Nadhira mengedarkan pandangannya ke sekitar. Ia yakin suaminya berada di sekitar sini. Namun, tak ia temukan pria berkulit putih itu.
"Nyariin apa sih?" Hasan ikut mengedarkan pandangannya ke sekitar.
"Aa ... Enggak, Enggak nyariin apa-apa kok," sahut Nadhira. Memasukkan ponselnya ke dalam tas.
"Hasan, sorry ... Kamu nggak papa aku tinggal lagi? Soalnya di kantor ada urusan, harus segera di selesaikan," tambah Nadhira.
"Boss kamu kayaknya bawel banget ya," seloroh Hasan.
"Ya ... Begitulah, tapi dia baik kok sebenarnya," bela Nadhira.
"Aku juga udah beres kok, mau aku antar sampai lobi?" tawar Hasan.
"Nggak, nggak usah nggak usah. Aku bisa sendiri kok, kamu muter-muter aja dulu," tolak Nadhira. Nggak mau kalau nanti Syam ngomel sepanjang hari padanya.
Nadhira berjalan ke arah gedung tinggi, tempat ruangannya berada.
Sementara itu, Syam yang sudah melihat istrinya menjauh dari Hasan. Segera bersembunyi ke tempat lain, agar tak terlihat oleh Syam.
Beberapa waktu yang lalu, Syam baru saja sampai di kantor. Masuk ruangan dan tidak menemukan Nadhira di meja kerjanya.
"Bu Dhira kemana, Mel?" tanya Syam pada Amel– asisten pribadinya.
"Tadi Bu Dhira keluar ke FS katanya ada meeting dengan Pak Nurdin dan chef Pak Syam, mau saya hubungkan?" tawar Amel.
"No, no. Nggak usah, biar saya aja susul ke sana," tolak Syam.
Syam meninggalkan ruangan, dan berjalan menuju FS, betapa terkejutnya ia melihat dua sosok yang familiar dengan, siapa lagi kalau bukan Hasan dan Istrinya.
Ia mengurungkan untuk menyusul Nadhira ke FS, dan semakin geram dibuatnya, karena melihat kedua asyik mengobrol.

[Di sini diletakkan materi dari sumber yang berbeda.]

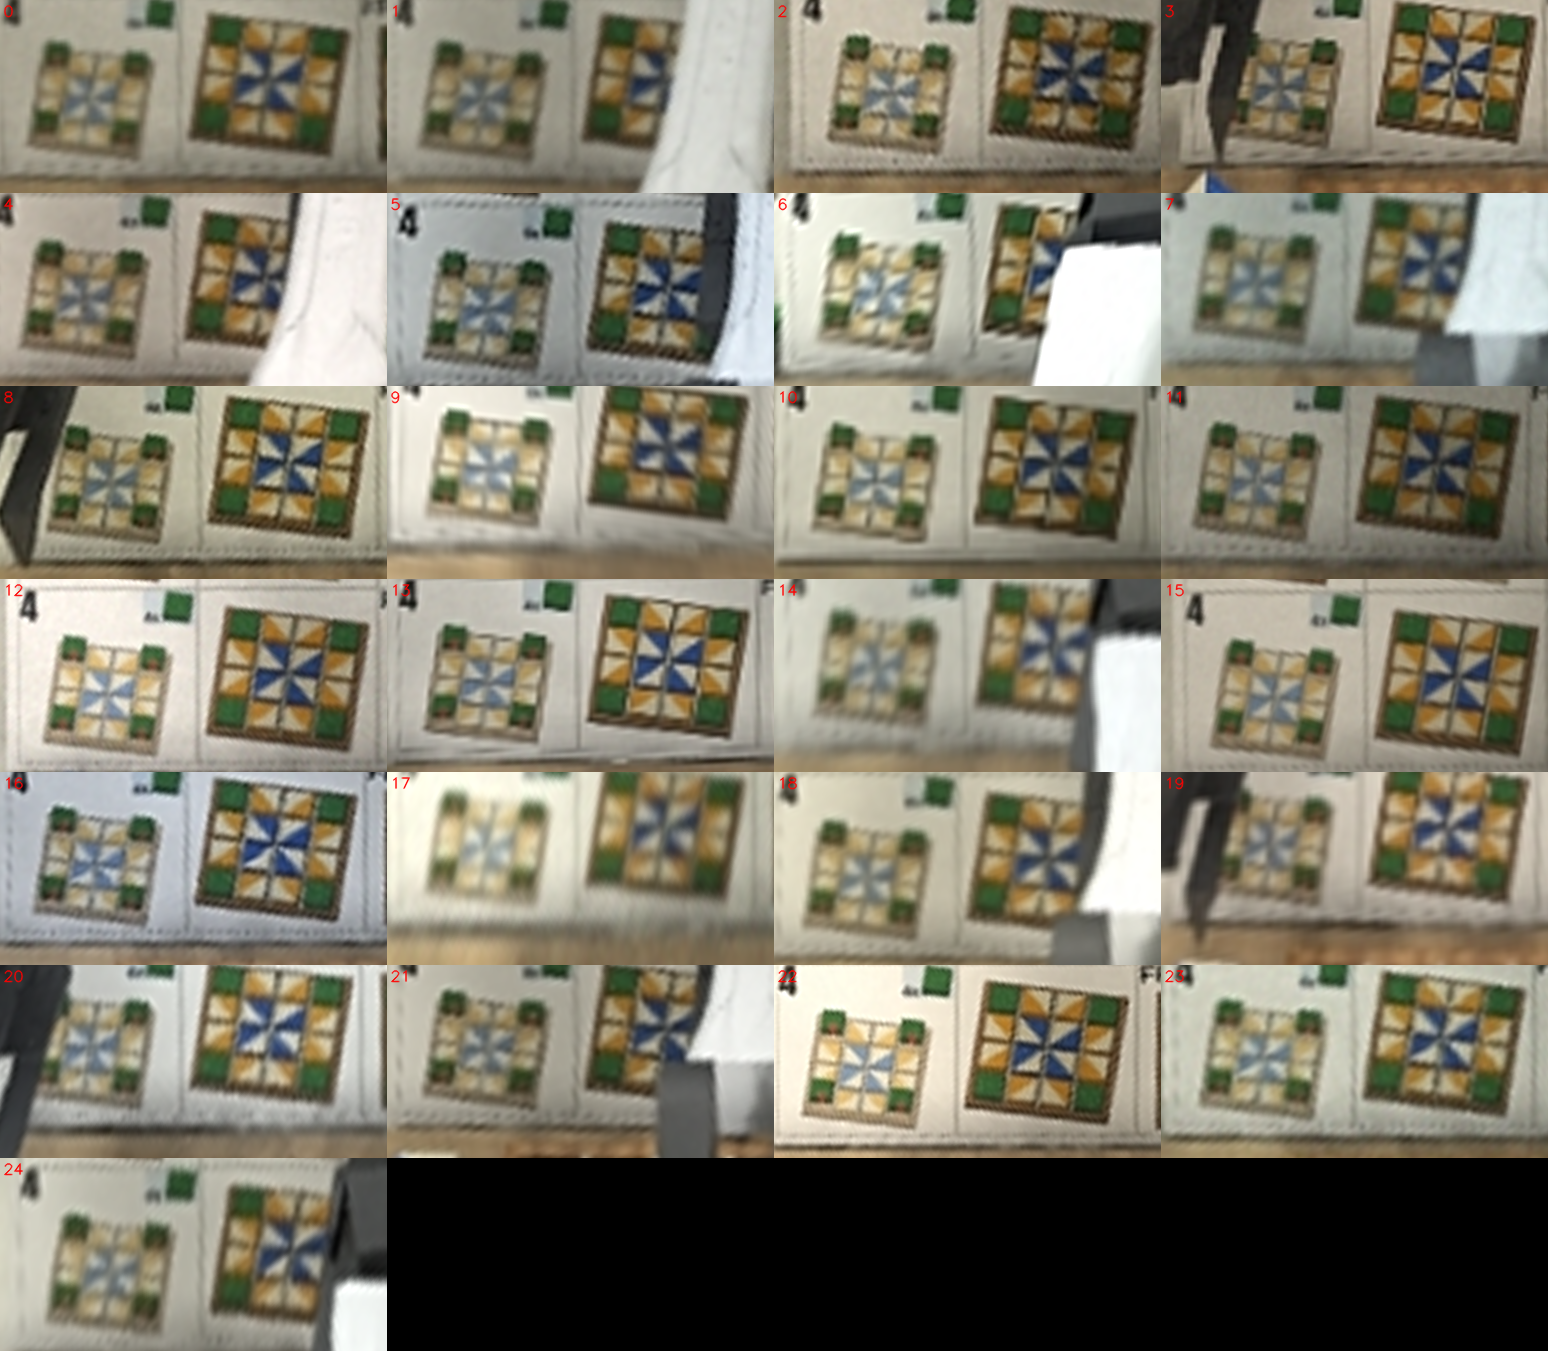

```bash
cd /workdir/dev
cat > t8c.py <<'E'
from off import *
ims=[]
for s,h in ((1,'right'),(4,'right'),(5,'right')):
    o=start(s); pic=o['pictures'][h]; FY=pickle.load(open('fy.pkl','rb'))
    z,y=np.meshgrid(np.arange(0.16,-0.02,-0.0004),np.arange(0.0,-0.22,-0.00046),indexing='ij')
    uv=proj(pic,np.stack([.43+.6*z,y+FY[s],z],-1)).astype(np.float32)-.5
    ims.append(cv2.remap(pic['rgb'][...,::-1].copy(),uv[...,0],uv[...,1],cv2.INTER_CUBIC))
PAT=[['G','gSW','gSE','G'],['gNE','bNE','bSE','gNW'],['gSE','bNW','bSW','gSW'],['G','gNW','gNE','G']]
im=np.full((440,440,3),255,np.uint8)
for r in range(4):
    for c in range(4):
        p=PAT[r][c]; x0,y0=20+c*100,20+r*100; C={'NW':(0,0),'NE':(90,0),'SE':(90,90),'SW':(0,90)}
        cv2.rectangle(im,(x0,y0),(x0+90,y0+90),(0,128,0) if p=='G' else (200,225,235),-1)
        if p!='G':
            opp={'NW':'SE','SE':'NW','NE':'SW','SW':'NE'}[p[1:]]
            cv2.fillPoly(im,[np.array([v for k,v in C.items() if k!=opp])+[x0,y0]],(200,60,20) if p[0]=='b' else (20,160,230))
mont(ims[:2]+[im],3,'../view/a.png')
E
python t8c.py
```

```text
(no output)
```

**"Wah ... Asyik ya, yang habis ketemu dengan kekasih!" Sindir Syam pada Nadhira.
Nadhira hanya bergeming, mendengar sindiran yang di layangkan untuknya.
Di luar ruangan, tempat Amel bekerja. Melaporkan situasi Syam dan Nadhira
Sekarang pada seseorang di seberang telepon."Baik, Bu. Terima kasih," tutup Amel.
Nadhira capek mendengar sindirian Syam yang tak berhenti-henti, padahal waktu sudah memasuki istirahat. Nadhira beranjak dari duduknya, berniat untuk menunaikan kewajibannya dan makan siang.
"Kamu mau kemana? Ha! Mau ketemu laki-laki itu lagi." Syam menghalangi jalan Nadhira. Mencengkeram tangannya begitu kuat.
"Apaan sih! Saya mau salat, sama makan siang," jawab Nadhira. Mengibaskan tangannya agar terlepas dari cengkeraman Syam.
"Helo sayang, sayang Aku bawain kue kesukaan kamu tahu, ini fresh from oven, made in Bela," ucap Bela. Baru saja datang, dan segera melingkarkan tangannya ke lengan Syam.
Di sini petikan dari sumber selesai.